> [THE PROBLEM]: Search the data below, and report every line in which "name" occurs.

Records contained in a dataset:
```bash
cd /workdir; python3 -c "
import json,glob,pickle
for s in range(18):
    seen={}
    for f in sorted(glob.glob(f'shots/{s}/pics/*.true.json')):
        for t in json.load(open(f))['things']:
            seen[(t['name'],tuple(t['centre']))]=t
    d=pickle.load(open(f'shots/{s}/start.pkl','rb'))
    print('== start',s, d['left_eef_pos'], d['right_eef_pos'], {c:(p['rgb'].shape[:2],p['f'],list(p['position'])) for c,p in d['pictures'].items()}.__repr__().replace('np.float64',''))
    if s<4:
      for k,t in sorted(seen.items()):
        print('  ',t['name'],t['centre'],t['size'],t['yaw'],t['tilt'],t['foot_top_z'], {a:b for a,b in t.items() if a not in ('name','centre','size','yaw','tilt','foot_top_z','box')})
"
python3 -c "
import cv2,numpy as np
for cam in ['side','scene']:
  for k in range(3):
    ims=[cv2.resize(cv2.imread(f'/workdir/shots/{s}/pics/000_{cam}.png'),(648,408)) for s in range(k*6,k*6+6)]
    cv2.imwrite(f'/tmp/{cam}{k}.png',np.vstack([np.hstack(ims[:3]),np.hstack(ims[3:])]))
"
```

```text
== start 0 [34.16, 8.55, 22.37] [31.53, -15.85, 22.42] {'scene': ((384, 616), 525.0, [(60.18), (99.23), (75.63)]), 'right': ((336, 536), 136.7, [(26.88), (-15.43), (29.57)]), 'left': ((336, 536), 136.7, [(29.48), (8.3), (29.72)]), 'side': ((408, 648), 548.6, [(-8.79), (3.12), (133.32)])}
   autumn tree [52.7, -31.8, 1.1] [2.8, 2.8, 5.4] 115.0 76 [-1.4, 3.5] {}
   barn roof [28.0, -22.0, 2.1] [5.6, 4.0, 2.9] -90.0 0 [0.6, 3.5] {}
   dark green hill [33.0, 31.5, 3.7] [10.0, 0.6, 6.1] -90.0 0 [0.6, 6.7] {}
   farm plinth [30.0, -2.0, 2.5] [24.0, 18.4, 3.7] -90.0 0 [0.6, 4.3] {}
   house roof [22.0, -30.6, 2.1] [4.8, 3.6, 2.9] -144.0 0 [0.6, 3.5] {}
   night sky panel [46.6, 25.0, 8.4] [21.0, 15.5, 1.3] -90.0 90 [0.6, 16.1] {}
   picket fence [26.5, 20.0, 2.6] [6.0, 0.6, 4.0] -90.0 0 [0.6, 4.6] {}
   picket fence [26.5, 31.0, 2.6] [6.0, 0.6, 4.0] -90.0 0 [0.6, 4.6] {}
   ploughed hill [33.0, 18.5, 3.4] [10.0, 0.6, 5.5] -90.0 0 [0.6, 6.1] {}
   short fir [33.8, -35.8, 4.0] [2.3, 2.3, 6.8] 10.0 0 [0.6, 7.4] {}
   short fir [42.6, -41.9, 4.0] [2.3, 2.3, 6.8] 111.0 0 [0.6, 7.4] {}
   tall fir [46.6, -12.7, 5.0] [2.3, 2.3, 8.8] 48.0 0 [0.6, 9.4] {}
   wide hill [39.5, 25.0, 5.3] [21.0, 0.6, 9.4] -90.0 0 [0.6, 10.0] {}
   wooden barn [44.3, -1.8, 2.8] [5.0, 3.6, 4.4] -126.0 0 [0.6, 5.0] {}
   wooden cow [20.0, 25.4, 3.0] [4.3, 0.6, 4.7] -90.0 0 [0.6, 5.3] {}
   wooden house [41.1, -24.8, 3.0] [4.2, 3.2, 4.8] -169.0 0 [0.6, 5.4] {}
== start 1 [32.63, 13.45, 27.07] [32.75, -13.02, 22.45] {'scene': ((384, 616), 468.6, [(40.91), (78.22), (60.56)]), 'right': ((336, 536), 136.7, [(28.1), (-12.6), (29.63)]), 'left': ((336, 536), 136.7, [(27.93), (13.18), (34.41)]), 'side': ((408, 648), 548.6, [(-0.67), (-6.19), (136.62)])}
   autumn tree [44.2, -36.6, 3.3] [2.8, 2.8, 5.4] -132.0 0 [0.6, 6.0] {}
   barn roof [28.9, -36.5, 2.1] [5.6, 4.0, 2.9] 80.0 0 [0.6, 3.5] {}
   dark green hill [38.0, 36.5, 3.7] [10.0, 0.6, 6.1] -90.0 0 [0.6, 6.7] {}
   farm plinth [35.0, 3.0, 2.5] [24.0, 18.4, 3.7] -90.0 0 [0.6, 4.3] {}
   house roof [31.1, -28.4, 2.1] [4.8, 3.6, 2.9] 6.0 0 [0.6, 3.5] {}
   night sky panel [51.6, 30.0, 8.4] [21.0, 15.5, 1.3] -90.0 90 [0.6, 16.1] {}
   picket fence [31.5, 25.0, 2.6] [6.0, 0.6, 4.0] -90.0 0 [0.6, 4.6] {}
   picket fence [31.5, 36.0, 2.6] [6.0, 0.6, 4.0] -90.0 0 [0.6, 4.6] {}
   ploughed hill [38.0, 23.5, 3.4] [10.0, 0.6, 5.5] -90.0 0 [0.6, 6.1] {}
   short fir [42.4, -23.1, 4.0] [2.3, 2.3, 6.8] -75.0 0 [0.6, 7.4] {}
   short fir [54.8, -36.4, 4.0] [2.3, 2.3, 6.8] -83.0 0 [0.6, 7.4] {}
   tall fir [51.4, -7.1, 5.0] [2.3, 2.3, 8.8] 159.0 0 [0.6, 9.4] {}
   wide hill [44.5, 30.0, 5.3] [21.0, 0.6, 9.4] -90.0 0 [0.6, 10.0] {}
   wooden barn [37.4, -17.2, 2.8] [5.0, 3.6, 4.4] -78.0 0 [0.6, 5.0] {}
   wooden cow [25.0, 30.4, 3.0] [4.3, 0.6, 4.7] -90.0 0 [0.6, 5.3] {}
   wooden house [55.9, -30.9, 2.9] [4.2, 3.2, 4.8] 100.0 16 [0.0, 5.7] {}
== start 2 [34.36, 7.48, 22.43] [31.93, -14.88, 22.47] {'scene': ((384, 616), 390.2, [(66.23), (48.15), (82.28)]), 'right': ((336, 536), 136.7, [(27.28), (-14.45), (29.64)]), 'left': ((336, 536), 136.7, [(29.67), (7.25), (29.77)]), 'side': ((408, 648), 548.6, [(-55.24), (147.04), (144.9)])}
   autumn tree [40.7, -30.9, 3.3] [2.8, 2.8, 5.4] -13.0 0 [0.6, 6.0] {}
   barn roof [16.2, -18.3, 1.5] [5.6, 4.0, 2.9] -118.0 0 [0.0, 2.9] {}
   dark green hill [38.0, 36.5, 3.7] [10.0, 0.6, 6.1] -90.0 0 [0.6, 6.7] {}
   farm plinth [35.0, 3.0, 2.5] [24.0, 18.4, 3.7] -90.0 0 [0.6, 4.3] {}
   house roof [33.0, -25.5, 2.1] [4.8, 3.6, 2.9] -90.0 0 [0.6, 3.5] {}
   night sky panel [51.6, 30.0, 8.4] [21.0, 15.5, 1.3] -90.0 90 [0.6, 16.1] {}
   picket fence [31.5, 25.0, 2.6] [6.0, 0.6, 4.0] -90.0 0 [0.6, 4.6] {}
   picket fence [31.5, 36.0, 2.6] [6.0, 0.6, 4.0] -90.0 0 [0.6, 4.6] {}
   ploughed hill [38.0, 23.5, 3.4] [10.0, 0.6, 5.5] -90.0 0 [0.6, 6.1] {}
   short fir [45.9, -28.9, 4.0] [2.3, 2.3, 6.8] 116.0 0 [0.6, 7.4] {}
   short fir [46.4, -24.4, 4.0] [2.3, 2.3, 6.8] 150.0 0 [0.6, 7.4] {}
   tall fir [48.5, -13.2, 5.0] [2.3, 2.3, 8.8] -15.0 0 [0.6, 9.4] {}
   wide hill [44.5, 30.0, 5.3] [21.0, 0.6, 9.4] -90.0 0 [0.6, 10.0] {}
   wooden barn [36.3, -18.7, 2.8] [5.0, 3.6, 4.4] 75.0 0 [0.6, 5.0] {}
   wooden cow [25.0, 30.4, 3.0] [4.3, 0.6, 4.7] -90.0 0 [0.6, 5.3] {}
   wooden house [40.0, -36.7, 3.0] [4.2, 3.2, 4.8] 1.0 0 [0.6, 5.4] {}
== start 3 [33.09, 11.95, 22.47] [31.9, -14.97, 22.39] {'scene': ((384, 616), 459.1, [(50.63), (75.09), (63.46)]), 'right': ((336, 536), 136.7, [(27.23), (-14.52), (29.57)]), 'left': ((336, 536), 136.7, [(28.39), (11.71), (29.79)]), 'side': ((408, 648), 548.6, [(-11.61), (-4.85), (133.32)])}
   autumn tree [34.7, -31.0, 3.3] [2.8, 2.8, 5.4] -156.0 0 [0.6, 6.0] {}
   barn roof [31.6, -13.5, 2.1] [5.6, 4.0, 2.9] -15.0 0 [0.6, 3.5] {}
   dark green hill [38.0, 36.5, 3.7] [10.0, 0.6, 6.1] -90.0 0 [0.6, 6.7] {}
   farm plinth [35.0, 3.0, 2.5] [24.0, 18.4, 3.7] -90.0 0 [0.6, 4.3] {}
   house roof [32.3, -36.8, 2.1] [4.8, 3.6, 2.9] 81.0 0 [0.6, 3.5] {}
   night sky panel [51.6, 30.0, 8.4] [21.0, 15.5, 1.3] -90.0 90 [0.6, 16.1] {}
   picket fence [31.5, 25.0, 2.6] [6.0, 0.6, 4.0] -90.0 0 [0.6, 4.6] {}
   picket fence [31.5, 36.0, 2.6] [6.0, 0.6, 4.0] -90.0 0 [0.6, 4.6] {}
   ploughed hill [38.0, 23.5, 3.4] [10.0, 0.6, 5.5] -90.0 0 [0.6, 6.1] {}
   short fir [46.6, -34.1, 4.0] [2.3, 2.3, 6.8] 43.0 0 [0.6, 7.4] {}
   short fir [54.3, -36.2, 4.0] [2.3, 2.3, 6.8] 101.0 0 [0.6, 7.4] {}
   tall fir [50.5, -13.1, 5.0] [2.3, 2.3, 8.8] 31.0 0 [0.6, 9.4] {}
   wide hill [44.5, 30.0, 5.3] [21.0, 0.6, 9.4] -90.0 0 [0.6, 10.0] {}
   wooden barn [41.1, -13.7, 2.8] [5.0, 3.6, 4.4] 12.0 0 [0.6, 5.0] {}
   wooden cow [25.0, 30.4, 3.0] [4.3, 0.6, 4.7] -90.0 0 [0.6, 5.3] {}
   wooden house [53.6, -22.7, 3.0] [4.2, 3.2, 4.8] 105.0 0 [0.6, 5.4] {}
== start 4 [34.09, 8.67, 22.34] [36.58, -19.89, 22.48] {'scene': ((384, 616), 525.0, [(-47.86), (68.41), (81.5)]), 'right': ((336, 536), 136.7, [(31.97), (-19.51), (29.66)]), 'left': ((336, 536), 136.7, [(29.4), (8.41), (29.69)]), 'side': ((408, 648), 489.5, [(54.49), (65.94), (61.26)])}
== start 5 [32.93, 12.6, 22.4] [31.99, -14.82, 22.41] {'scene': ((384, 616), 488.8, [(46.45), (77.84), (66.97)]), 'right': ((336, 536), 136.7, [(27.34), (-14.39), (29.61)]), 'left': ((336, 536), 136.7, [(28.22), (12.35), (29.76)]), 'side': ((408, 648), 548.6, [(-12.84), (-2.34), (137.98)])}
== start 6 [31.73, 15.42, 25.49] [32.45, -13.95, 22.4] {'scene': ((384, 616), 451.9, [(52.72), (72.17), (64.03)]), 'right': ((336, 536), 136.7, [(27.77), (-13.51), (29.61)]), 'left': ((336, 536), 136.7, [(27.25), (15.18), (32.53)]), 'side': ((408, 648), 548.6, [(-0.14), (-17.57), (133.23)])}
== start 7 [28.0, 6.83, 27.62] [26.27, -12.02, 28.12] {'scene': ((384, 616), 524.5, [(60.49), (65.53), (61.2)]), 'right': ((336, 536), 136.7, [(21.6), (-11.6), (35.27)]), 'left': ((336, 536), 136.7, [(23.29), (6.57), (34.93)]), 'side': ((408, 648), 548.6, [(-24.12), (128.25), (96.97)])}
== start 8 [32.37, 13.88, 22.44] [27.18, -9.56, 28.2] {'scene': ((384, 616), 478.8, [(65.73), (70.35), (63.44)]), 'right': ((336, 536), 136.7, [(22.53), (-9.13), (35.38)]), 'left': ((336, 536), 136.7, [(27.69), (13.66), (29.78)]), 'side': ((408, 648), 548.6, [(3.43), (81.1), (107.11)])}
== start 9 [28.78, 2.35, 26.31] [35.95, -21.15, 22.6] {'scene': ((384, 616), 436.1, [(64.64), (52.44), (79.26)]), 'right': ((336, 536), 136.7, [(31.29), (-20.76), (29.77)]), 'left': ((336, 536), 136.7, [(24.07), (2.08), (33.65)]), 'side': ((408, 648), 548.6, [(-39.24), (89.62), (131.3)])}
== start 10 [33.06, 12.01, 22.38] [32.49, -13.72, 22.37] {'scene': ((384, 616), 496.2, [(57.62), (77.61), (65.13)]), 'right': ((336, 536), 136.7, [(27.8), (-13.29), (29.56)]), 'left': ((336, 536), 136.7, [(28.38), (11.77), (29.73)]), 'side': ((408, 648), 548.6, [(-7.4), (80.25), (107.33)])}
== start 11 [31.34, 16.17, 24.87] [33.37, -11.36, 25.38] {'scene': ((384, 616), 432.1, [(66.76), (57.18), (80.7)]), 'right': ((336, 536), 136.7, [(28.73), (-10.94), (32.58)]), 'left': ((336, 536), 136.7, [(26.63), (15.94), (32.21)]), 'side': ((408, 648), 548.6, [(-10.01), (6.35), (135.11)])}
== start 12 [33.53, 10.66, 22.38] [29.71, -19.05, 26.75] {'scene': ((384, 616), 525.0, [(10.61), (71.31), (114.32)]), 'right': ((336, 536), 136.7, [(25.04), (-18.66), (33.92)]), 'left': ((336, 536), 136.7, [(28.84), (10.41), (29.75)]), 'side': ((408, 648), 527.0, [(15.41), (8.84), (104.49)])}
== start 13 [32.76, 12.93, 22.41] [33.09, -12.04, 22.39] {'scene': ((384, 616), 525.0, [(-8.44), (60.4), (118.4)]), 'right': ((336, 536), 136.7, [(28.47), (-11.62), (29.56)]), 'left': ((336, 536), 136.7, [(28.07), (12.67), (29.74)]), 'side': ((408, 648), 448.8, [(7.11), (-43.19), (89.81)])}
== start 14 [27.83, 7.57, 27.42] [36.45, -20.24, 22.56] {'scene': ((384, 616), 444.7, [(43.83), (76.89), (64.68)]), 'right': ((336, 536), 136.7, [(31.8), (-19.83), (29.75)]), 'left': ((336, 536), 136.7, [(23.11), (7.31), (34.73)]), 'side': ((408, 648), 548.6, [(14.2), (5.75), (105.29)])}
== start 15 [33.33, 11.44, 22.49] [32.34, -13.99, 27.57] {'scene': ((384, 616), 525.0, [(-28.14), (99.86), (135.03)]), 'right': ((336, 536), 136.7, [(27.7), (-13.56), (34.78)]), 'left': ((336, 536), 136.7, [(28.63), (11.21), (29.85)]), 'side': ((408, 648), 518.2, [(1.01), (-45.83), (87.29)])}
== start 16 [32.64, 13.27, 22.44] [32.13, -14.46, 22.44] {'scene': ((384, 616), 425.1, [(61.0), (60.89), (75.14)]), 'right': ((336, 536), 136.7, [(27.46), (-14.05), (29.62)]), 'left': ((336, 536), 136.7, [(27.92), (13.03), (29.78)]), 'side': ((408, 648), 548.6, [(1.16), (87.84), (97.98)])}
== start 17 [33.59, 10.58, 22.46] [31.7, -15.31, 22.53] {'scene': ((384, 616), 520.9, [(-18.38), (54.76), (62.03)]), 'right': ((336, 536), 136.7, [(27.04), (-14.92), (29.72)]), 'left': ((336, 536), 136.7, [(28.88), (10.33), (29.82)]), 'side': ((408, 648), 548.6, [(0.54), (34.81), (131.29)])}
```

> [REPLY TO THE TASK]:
            seen[(t['name'],tuple(t['centre']))]=t
        print('  ',t['name'],t['centre'],t['size'],t['yaw'],t['tilt'],t['foot_top_z'], {a:b for a,b in t.items() if a not in ('name','centre','size','yaw','tilt','foot_top_z','box')})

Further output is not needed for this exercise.